А через пять минут Митрюшин и Недруг уже таскали друг друга за куцые лацканы школьных пиджаков в аммиачно-кафельном туалете:
– Из-за тебя она ушла.
– Нет – из-за тебя, – и стояли потом, запыхавшиеся, красные, несчастные, с ненавистью глядя друг на друга.
U shok me so-o-ou that nait…
Митрюшин встряхнул отяжелевшей головой и попытался подумать о чем-нибудь другом, не столь болезненном. Получалось плохо. Он как-то сильно загрузился сегодня никчемными, бесполезными воспоминаниями.

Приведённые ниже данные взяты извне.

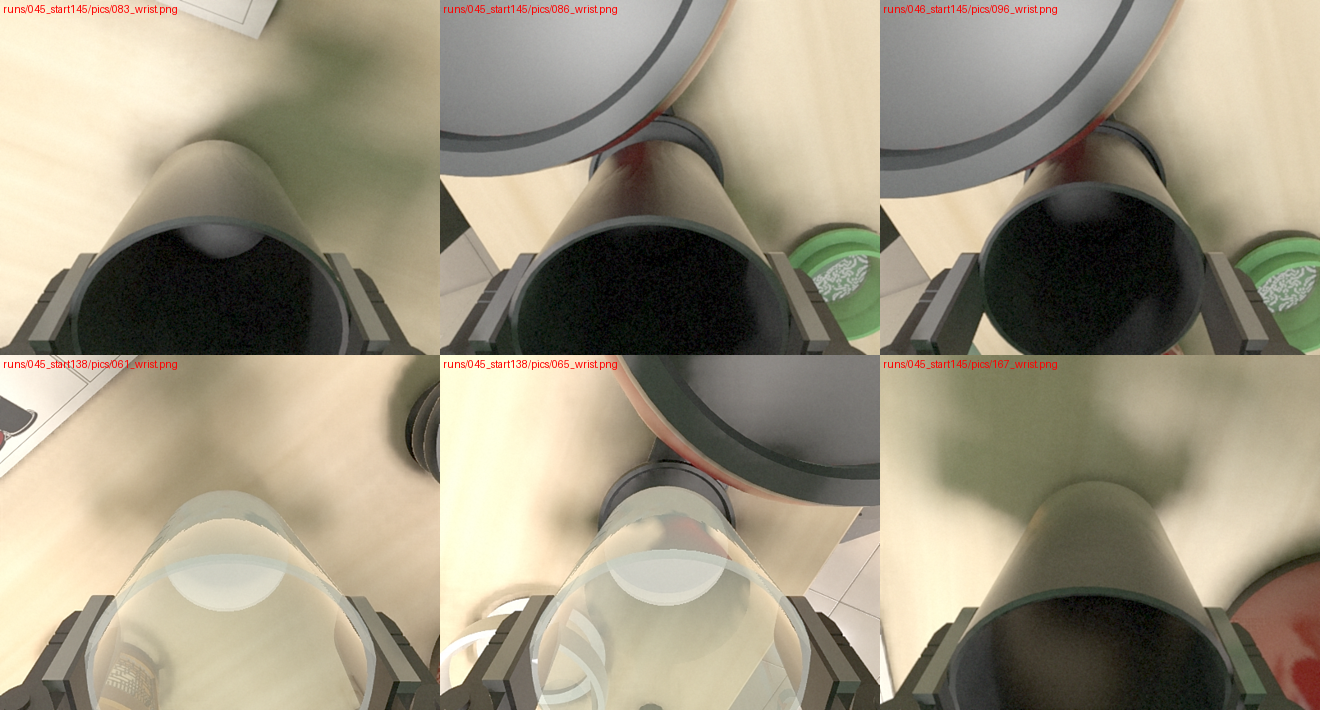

Внезапно голос, так раздражавший его, смолк. Осталась музыка. Но и она как-то изменилась. Ритм замедлялся, нарастало напряжение, на далекой гитаре, казалось, были натянуты не струны, а живые, влажные жилы. Тягуче, грубо и одновременно изысканно человек из другого, своего микрокосма вел Митрюшина к чему-то сокрушительно важному. Вернее, даже не вел, а велся сам, отбросив мысли, определения, образы, думанье вообще. Его несло, как камень по горному потоку, переваливая с боку на бок, болезненно ударяя неровными гранями о другие камни, чувства, обстоятельства, и вслед за ним несло Митрюшина. Все было еще не так страшно, пока соблюдался хоть какой-то порядок, неправильная, но гармония. Но вот камень подбросило на пороге, и он на секунду завис в воздухе… Ритм сбился, рождая предощущение конца, уханья в пропасть, неожиданной, стыдной и болезненной эякуляции. Одновременно с этим звуковым сбоем, провисом во времени Митрюшин испуганно ощутил, как вместо привычного и потому незаметного удара сердца мгновенно образовалась, сгустилась пауза, сбой все того же извечного ритма. Сердце задумалось, а мозг сразу же утратил способность мыслить, и беспомощно сжималось горло, испуганно пытаясь родить то ли вздох, то ли вскрик. Синкопа, экстрасистола, разрыв благостной перепонки, отделяющей сознание от хаоса, возникают непредсказуемо, вдруг, и за уши, за волосы, за ноздри вытаскивают сапиенсов из повседневности, заставляя вспомнить, вновь почувствовать истинное, необходимое, забытое, забытое.
Кончилась пауза, сердце радостно и освобожденно затрепыхалось, выпущенное из холодной ладони страха, а Митрюшин уже знал, что ему нужно делать в ближайшие секунды, минуты, часы, что даст ему долгожданное ощущение ненапрасности: «Маха хотела мотоцикл, так? – Так. Она его не получила, так? – Так. Она его получит, потому что это действительно было важно для нее, а уж она-то понимала толк в половых апельсинах». И музыка сложно, витиевато, но упруго и напористо понесла его, помогла ему, прожгла снулый мозг раскаленной спицей, отдернула завесу между сияющей истиной и убогим существованием. Ведь среди всех идей и воззрений, среди всех опытов, произведенных людишками друг над другом за обозримую историю, среди эманаций, реинкарнаций, революций, эмансипаций, контрибуций и реляций есть только эти двенадцать жестких тактов, ошибка в середине и полет в конце, которые могут помочь жить с осознанием, покаянием и надеждой, неся на себе постоянно вращающийся, повторяющийся груз былой и будущей боли.